Día de Júbilo

Permanezco en las profundidades de la tierra, deambulo en oscuros túneles bajo las piedras y cuento los escasos y lamentables brotes de arenisca en el ejercicio de este oficio de topo ciego.

Estoy condenado a pasar mis días en la oscuridad arañando la tierra. Allá, afuera, el sol ilumina los colores: la brisa azul y el rosado aroma de los duraznos son un recuerdo permanente de mi cita postergada hasta encontrar un hilo de oro en este exilio voluntario y necesario.
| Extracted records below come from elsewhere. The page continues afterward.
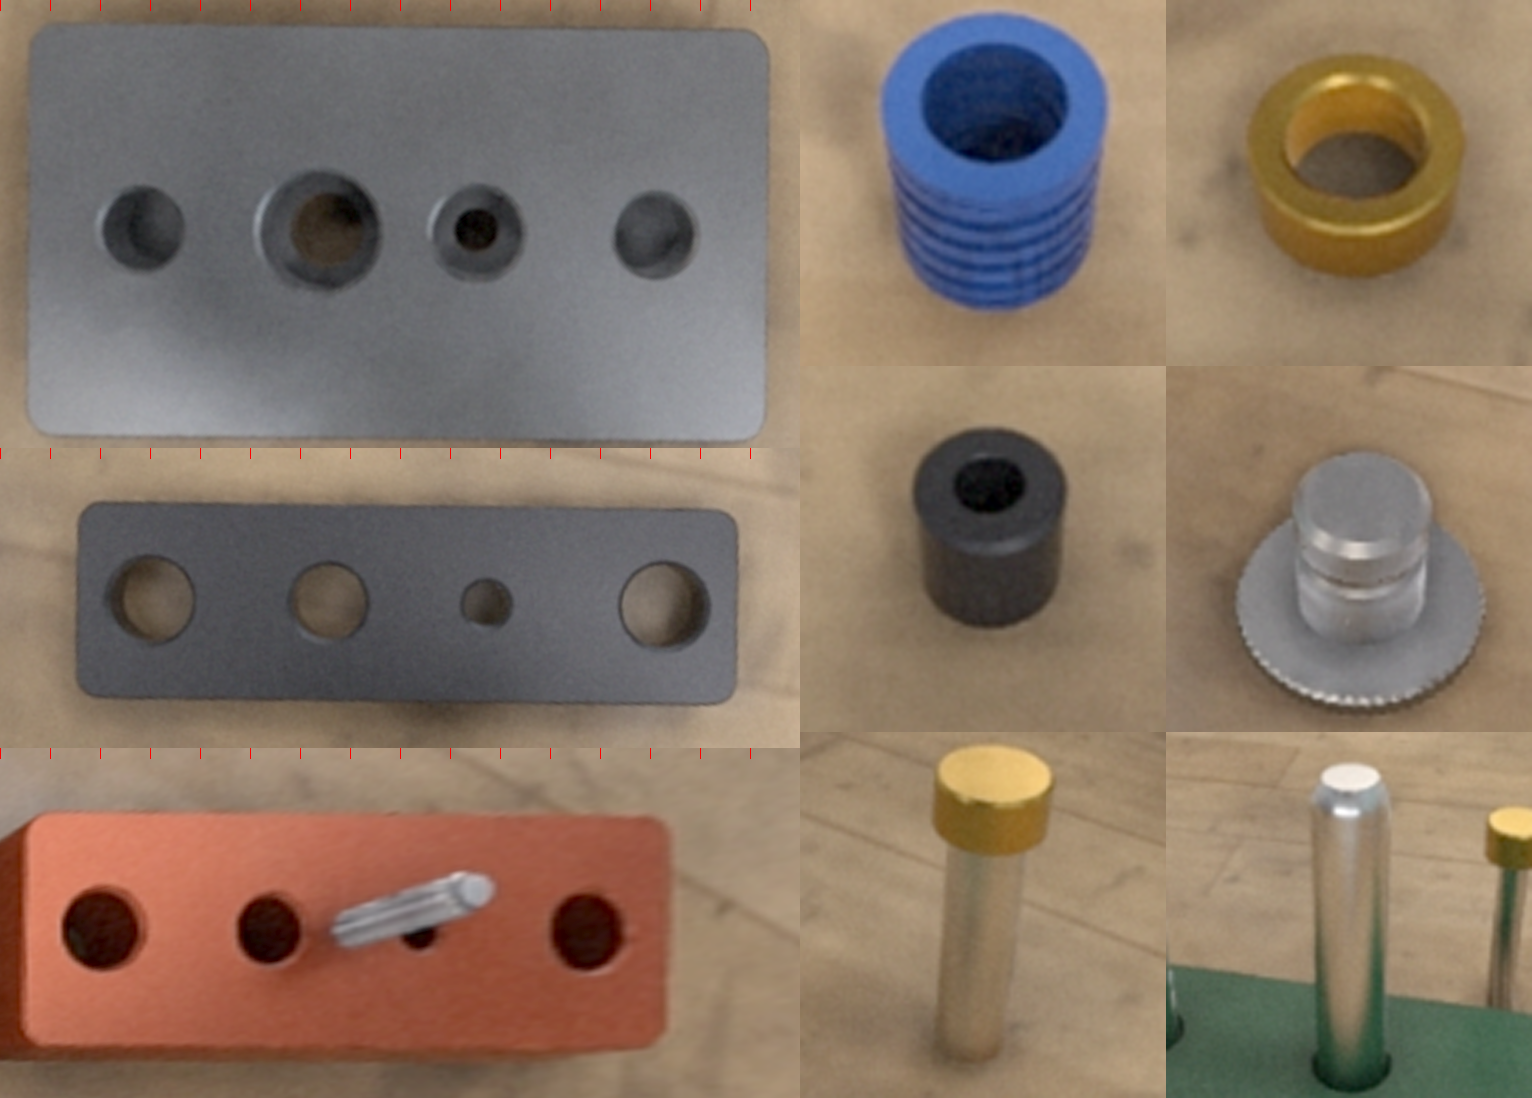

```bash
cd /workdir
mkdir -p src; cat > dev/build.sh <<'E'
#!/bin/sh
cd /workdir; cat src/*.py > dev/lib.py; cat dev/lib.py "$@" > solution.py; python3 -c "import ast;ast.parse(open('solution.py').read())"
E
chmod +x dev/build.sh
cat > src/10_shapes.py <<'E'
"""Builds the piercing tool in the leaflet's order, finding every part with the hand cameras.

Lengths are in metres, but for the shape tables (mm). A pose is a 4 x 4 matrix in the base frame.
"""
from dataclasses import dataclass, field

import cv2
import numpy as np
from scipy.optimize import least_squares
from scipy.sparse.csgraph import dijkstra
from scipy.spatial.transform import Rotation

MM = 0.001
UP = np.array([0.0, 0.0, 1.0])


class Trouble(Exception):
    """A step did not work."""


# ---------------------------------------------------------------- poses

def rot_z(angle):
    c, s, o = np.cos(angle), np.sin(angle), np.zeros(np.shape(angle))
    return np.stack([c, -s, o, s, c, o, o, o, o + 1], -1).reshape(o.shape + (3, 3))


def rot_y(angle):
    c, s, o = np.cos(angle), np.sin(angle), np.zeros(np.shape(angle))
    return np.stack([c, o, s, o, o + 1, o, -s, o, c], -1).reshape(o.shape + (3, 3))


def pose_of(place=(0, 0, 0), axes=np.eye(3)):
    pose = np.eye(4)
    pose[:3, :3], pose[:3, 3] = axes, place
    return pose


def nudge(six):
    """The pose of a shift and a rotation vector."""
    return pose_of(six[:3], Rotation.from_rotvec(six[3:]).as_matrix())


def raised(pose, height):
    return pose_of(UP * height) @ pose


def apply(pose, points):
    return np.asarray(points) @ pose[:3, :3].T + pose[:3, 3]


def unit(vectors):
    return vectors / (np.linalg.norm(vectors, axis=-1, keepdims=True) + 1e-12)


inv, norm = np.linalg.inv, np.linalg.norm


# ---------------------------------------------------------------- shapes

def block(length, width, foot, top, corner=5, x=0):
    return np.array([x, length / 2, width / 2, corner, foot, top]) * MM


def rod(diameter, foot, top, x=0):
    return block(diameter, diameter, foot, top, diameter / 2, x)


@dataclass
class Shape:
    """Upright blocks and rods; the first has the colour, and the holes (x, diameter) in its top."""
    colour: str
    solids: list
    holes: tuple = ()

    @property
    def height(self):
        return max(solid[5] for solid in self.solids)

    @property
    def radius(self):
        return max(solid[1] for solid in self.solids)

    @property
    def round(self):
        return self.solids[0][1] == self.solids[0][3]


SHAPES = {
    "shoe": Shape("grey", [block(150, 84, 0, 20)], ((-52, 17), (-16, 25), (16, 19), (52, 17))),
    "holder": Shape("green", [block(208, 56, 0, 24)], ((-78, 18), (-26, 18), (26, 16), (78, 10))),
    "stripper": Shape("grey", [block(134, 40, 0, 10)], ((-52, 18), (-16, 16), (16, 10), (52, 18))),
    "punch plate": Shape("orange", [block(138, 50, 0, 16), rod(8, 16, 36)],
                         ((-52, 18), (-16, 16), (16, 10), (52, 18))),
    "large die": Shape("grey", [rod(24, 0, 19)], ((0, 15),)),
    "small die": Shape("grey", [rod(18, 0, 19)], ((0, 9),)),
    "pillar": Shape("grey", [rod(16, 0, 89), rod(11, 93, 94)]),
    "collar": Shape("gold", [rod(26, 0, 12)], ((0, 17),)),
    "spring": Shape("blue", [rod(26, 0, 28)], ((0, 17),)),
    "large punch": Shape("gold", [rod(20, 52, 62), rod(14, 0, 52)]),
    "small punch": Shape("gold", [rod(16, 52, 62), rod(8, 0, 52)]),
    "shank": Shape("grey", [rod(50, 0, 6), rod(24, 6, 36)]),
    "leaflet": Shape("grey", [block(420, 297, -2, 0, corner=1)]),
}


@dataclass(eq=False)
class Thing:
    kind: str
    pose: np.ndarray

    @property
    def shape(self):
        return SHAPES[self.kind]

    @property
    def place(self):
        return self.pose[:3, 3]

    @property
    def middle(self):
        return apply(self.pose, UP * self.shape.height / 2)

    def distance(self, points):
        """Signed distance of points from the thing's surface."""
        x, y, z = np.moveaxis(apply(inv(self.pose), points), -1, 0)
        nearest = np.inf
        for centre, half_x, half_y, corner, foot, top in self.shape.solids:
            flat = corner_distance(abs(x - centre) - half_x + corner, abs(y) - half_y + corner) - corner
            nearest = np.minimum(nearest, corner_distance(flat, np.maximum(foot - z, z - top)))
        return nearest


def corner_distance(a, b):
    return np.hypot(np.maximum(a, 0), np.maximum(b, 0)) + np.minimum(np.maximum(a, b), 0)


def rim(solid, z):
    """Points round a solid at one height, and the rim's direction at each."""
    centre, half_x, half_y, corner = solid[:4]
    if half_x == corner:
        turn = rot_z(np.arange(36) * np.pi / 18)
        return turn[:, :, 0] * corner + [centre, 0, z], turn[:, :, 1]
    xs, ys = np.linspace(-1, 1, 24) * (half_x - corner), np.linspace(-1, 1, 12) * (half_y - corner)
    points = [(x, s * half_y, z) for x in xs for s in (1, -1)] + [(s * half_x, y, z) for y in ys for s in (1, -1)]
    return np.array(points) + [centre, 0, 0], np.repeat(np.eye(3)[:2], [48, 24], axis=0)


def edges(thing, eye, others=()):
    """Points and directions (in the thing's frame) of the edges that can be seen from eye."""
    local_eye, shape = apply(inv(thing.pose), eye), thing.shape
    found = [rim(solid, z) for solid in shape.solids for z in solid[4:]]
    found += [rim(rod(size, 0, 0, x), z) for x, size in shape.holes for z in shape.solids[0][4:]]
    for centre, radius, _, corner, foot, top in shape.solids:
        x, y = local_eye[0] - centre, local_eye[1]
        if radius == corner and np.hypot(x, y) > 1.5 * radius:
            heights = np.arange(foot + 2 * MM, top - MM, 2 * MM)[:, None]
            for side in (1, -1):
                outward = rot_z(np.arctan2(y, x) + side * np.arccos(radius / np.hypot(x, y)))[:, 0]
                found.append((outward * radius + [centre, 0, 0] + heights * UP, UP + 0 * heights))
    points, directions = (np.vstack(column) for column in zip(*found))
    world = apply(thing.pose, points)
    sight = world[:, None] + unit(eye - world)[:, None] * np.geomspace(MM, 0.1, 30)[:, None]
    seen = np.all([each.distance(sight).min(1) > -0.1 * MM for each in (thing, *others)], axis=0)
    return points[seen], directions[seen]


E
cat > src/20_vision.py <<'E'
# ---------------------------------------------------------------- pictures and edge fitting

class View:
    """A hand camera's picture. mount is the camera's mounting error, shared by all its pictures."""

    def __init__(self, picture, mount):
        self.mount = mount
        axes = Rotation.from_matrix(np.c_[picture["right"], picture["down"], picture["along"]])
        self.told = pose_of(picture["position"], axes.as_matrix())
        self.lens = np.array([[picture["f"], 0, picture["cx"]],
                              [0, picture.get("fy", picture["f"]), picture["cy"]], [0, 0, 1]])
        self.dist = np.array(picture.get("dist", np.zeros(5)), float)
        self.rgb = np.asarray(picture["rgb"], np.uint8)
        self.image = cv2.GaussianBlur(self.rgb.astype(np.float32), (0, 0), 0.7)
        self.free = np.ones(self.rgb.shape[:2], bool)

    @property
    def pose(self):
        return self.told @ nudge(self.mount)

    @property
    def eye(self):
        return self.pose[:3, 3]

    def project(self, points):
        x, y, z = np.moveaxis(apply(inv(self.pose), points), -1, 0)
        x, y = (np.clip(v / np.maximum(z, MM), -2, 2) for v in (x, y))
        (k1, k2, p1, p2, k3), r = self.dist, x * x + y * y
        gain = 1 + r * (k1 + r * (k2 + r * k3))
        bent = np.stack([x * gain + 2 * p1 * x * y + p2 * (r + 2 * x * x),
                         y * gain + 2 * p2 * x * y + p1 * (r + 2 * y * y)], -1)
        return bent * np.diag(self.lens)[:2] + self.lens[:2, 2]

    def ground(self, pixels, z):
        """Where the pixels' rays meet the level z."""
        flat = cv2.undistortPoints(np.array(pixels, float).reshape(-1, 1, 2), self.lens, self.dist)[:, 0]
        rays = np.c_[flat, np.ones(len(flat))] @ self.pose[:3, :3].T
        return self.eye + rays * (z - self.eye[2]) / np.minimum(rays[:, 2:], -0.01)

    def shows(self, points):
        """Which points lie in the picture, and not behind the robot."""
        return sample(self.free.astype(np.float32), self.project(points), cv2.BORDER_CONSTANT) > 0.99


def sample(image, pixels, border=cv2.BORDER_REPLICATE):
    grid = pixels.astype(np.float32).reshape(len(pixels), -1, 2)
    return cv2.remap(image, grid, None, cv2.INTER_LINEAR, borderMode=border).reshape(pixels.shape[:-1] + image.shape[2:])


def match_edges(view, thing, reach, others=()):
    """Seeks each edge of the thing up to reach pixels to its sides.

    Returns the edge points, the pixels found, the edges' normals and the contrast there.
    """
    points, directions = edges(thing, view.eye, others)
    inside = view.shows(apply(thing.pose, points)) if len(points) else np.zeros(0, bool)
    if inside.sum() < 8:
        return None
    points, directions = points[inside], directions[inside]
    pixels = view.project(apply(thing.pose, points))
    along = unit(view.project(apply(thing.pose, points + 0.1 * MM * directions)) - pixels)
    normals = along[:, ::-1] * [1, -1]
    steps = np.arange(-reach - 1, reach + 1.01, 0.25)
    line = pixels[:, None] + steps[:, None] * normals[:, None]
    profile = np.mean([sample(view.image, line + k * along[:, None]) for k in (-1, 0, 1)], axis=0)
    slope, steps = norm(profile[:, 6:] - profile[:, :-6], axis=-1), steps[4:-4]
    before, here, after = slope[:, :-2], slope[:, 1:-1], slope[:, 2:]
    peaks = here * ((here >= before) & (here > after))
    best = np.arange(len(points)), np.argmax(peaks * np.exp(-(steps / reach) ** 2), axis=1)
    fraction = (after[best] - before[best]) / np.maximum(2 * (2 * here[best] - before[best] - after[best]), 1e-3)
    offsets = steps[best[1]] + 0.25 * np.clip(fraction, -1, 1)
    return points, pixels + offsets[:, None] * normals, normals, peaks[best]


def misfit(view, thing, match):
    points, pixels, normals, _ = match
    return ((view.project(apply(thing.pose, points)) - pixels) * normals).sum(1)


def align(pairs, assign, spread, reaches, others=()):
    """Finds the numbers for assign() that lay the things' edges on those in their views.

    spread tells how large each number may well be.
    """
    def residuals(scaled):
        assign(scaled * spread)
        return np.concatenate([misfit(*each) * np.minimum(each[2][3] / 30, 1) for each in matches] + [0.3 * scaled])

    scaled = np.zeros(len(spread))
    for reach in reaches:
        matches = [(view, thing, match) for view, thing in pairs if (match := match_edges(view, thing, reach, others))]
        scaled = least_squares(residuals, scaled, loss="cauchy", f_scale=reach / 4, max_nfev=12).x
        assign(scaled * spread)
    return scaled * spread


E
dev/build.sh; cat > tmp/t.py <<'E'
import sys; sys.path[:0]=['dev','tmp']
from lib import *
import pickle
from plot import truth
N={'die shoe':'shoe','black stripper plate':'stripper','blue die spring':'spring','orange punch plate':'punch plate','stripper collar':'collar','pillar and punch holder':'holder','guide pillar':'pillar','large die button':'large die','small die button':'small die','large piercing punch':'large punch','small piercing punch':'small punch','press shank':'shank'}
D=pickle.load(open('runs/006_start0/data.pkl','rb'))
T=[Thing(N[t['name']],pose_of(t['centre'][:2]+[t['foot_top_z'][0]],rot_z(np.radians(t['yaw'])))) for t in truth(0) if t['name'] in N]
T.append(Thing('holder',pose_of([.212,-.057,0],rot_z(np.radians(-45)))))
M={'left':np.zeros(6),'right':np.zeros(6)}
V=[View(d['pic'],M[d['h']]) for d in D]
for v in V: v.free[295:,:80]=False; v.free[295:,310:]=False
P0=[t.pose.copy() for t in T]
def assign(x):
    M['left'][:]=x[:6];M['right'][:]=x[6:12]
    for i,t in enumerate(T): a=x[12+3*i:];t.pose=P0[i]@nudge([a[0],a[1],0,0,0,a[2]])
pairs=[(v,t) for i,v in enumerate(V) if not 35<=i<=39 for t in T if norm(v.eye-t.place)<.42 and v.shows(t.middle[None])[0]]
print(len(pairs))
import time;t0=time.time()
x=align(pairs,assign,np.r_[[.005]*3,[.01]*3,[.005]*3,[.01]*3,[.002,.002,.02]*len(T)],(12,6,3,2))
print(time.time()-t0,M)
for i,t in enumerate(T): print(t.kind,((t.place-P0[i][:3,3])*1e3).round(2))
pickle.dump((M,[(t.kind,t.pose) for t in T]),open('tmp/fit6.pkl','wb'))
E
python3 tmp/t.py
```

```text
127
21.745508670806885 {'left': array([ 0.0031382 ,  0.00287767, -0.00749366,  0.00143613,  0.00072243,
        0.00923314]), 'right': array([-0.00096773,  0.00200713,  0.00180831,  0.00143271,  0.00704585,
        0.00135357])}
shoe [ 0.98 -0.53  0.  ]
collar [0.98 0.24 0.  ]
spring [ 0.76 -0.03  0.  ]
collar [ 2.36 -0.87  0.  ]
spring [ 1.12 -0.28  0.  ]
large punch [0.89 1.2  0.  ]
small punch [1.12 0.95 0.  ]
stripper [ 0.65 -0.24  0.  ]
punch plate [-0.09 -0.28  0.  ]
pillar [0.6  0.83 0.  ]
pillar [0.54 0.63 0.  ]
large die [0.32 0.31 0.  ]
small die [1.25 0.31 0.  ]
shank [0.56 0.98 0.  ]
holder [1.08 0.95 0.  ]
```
Mis días se reducen a este socavón, a este laberinto de galerías inestables, al precario y vacilante haz de luz que alumbra mi próximo paso. Resignado al destino, a ese futuro que está escrito en páginas desconocidas, con algo de ese miedo inevitable que llevamos agazapado en nuestras decisiones, enciendo la mecha. Yo apuesto por la esperanza, conozco el riesgo que corro, pero es una decisión tomada y no tengo alternativas.

Atento a los imprevistos miro con escepticismo serpentear la lumbre, intensas chispas verdes tornasoladas dejan un efímero rastro de niebla y la detonación no se hace esperar. Una herida más expuesta en el fondo de la tierra. Mantengo los ojos abiertos a pesar de estar abrasados por el polvo y la pólvora,  el humo se disipa. Me arrastro hasta el boquete abierto, me falta el aire y estoy a punto de desfallecer, pero en un giro inesperado mi linterna alumbra una esquina, filosas aristas de pedernales protegen un recodo recién abierto, intentan esconderlo de la codicia de mis ojos, pero no pueden ocultar los destellos luminosos y alegres que despide la roca viva.

Encontré la veta que finalmente me cambia la vida y me permite volver a la superficie.